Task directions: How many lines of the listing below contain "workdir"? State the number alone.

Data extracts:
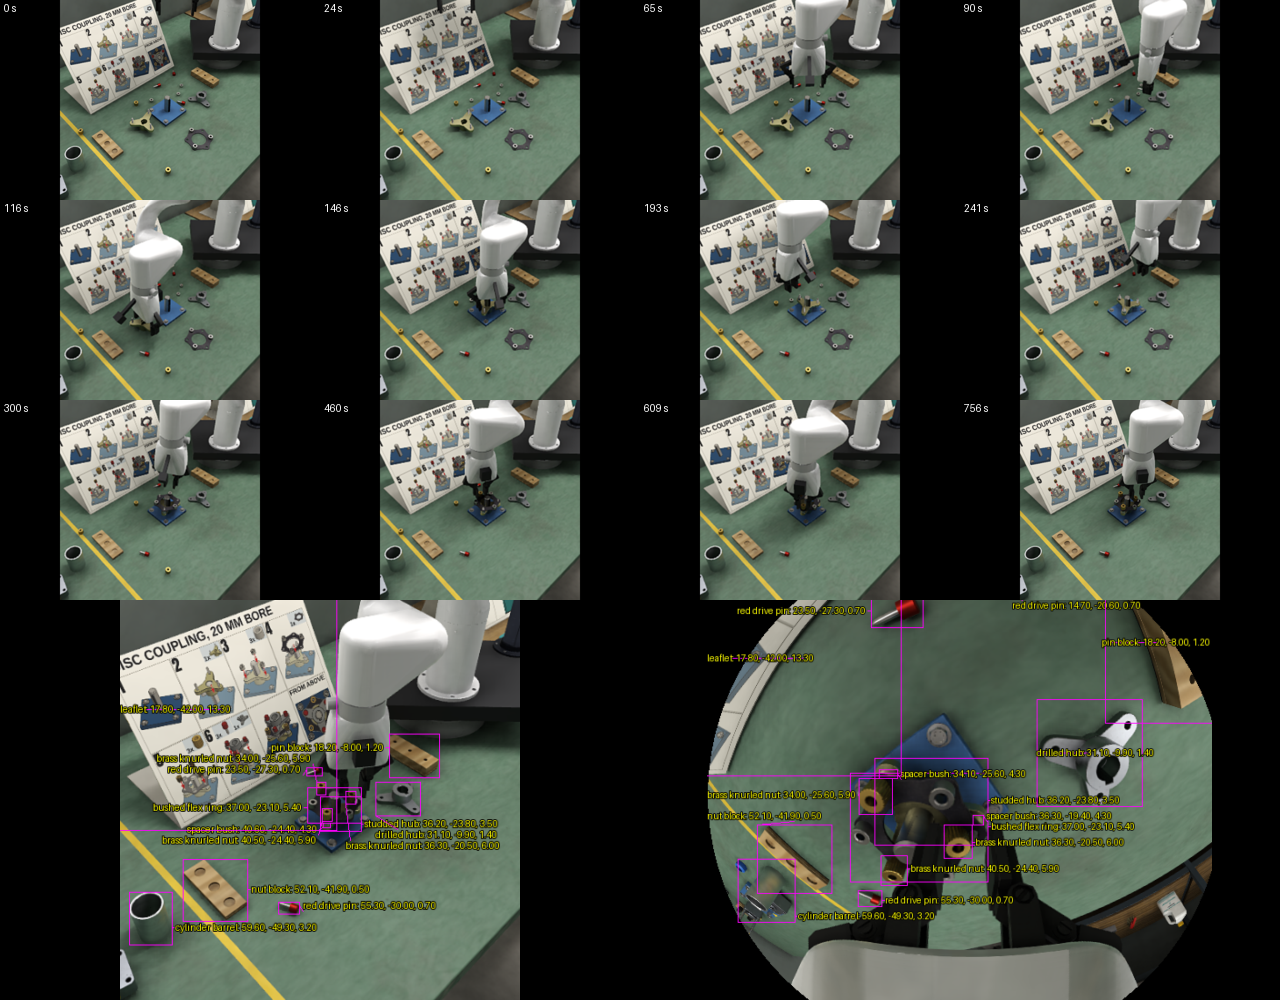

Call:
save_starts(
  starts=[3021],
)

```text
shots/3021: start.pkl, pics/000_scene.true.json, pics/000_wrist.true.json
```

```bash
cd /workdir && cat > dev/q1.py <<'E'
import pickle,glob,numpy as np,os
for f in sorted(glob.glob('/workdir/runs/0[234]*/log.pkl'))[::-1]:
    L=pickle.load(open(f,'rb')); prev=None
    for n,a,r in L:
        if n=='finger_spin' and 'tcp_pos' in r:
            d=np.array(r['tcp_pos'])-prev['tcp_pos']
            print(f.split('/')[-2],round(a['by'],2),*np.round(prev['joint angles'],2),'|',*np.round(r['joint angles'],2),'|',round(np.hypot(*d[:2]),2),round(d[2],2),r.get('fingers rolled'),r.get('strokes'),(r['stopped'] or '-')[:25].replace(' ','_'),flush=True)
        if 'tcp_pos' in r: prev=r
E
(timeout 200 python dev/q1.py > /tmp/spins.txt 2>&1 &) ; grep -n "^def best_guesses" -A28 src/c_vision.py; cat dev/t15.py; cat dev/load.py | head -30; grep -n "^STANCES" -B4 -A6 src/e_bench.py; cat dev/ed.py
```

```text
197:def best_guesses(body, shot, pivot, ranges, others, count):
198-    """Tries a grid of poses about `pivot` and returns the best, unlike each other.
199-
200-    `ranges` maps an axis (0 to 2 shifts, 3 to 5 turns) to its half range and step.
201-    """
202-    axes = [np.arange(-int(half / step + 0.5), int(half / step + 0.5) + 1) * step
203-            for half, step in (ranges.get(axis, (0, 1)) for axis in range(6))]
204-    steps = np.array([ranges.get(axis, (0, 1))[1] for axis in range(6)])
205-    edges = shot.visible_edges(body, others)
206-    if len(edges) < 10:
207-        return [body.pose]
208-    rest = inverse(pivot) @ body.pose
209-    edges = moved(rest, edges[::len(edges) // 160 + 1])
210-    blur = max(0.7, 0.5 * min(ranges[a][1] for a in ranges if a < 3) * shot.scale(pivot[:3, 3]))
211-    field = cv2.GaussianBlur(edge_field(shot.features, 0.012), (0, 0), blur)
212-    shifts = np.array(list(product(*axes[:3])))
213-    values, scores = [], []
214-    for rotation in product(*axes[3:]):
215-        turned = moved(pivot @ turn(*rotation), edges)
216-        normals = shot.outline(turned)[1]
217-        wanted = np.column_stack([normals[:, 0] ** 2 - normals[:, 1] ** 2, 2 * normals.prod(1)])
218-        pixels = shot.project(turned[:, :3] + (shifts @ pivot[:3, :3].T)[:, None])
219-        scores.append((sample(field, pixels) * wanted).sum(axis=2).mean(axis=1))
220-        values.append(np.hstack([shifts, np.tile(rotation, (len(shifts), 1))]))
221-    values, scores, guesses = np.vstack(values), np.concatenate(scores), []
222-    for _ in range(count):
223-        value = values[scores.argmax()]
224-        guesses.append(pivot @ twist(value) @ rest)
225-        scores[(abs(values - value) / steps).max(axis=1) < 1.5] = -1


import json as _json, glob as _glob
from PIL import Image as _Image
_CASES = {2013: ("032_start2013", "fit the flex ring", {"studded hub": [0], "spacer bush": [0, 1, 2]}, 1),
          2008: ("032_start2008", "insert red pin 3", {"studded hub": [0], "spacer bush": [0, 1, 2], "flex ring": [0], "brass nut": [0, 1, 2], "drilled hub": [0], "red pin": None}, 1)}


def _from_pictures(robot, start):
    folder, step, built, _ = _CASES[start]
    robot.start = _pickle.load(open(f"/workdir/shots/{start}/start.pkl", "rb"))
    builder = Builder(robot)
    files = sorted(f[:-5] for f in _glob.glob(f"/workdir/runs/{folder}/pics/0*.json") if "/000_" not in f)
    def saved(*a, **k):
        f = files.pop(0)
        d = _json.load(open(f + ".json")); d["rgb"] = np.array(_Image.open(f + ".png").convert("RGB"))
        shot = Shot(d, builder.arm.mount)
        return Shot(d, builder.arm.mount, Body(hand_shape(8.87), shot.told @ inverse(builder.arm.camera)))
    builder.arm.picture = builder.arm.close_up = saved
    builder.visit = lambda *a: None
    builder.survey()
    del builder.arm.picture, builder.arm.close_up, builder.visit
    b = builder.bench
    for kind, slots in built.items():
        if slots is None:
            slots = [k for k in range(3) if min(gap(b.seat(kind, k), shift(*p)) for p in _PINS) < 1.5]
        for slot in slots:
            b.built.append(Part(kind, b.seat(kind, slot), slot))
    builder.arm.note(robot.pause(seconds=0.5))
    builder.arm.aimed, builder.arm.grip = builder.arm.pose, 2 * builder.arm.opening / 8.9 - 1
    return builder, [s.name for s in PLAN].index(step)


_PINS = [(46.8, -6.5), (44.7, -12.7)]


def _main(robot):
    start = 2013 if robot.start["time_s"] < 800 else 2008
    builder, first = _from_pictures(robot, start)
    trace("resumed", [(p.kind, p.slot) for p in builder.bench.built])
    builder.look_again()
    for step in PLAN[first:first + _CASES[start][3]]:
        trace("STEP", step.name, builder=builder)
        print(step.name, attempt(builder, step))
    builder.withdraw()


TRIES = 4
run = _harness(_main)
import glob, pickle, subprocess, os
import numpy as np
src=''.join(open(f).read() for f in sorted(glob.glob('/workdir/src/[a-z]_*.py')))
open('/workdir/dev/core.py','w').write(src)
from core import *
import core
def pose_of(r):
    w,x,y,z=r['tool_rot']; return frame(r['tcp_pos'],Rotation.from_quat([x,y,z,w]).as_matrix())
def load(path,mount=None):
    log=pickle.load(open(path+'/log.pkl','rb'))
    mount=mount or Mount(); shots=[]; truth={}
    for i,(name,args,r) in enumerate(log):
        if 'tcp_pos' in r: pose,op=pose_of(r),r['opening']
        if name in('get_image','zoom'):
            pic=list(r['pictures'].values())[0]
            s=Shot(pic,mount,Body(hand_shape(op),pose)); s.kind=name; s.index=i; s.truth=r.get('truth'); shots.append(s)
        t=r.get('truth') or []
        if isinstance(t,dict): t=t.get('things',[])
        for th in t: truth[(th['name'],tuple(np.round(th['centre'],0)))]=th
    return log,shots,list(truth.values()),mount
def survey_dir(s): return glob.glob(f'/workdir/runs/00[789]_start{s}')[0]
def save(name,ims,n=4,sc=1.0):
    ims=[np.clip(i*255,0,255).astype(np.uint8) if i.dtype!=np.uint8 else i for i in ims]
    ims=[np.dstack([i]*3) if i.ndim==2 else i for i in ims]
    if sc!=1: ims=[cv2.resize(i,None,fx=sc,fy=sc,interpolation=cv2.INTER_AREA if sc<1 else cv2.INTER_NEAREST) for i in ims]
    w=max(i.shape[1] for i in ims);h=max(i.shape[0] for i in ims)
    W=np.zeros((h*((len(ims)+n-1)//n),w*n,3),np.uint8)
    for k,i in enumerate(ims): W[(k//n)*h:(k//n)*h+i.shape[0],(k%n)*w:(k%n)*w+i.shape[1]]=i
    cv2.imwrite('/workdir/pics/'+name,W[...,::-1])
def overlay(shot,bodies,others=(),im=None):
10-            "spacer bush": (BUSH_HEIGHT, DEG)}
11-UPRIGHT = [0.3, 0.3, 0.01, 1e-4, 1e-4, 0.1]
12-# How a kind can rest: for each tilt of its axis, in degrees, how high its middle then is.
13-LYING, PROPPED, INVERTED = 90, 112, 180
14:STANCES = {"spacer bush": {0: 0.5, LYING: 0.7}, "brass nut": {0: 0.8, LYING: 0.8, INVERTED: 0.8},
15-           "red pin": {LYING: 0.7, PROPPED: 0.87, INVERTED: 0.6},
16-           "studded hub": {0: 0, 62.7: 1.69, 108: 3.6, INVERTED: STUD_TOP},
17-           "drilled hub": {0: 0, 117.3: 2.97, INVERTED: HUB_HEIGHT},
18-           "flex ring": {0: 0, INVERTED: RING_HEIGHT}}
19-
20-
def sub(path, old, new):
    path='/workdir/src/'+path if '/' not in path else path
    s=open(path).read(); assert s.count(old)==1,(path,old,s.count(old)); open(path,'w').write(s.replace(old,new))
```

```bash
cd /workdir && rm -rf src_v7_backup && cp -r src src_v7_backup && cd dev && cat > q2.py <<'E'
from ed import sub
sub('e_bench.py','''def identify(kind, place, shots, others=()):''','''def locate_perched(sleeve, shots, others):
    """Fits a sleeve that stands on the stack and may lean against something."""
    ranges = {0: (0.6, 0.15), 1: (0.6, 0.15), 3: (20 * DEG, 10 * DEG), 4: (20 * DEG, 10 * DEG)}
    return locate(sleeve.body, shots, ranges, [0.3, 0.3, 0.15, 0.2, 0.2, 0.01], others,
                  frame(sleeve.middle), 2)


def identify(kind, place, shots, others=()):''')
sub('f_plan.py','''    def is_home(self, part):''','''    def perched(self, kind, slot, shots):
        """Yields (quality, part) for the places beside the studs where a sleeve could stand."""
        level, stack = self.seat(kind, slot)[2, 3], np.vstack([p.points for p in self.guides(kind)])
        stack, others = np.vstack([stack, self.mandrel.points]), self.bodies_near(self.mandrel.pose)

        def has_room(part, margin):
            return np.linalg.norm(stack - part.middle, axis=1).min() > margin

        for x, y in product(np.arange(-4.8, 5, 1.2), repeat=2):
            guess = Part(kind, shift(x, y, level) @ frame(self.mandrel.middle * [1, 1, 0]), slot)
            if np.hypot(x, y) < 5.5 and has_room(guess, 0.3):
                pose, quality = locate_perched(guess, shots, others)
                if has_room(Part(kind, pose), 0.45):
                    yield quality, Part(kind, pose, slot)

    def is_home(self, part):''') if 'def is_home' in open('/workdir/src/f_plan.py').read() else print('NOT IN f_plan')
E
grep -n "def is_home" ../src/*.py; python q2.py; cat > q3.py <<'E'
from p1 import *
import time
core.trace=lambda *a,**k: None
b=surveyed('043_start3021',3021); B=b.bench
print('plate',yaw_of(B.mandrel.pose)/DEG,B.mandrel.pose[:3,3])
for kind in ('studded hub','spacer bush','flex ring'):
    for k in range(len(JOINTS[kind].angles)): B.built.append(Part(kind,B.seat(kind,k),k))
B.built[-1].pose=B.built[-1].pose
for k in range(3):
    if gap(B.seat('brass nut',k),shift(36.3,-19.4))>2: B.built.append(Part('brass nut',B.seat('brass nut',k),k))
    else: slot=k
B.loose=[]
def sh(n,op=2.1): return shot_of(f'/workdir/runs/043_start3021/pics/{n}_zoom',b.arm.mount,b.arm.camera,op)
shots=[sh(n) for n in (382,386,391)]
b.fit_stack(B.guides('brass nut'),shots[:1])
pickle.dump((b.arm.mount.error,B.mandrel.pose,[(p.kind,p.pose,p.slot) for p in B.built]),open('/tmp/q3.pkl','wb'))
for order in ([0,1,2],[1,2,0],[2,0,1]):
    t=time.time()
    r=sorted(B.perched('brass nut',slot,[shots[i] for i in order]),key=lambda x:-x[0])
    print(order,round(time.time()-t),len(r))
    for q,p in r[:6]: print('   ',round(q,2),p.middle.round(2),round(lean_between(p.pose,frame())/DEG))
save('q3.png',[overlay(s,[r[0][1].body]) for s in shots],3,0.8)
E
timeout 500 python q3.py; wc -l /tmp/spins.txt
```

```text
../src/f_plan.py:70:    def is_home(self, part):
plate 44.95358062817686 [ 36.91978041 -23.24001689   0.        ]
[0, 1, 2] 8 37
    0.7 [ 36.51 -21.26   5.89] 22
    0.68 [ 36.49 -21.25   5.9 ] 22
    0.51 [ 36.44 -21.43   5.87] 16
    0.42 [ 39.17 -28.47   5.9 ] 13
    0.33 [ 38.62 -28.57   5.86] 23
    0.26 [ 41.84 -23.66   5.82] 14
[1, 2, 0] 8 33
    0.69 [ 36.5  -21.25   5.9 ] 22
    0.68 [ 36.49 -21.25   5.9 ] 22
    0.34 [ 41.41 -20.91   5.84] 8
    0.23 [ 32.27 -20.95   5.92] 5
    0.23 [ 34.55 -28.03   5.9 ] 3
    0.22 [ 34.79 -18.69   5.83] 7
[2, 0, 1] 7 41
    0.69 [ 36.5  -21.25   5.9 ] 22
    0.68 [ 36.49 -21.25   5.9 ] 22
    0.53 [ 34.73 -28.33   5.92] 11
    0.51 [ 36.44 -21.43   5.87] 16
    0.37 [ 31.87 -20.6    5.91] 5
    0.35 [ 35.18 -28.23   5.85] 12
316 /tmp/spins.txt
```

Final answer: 12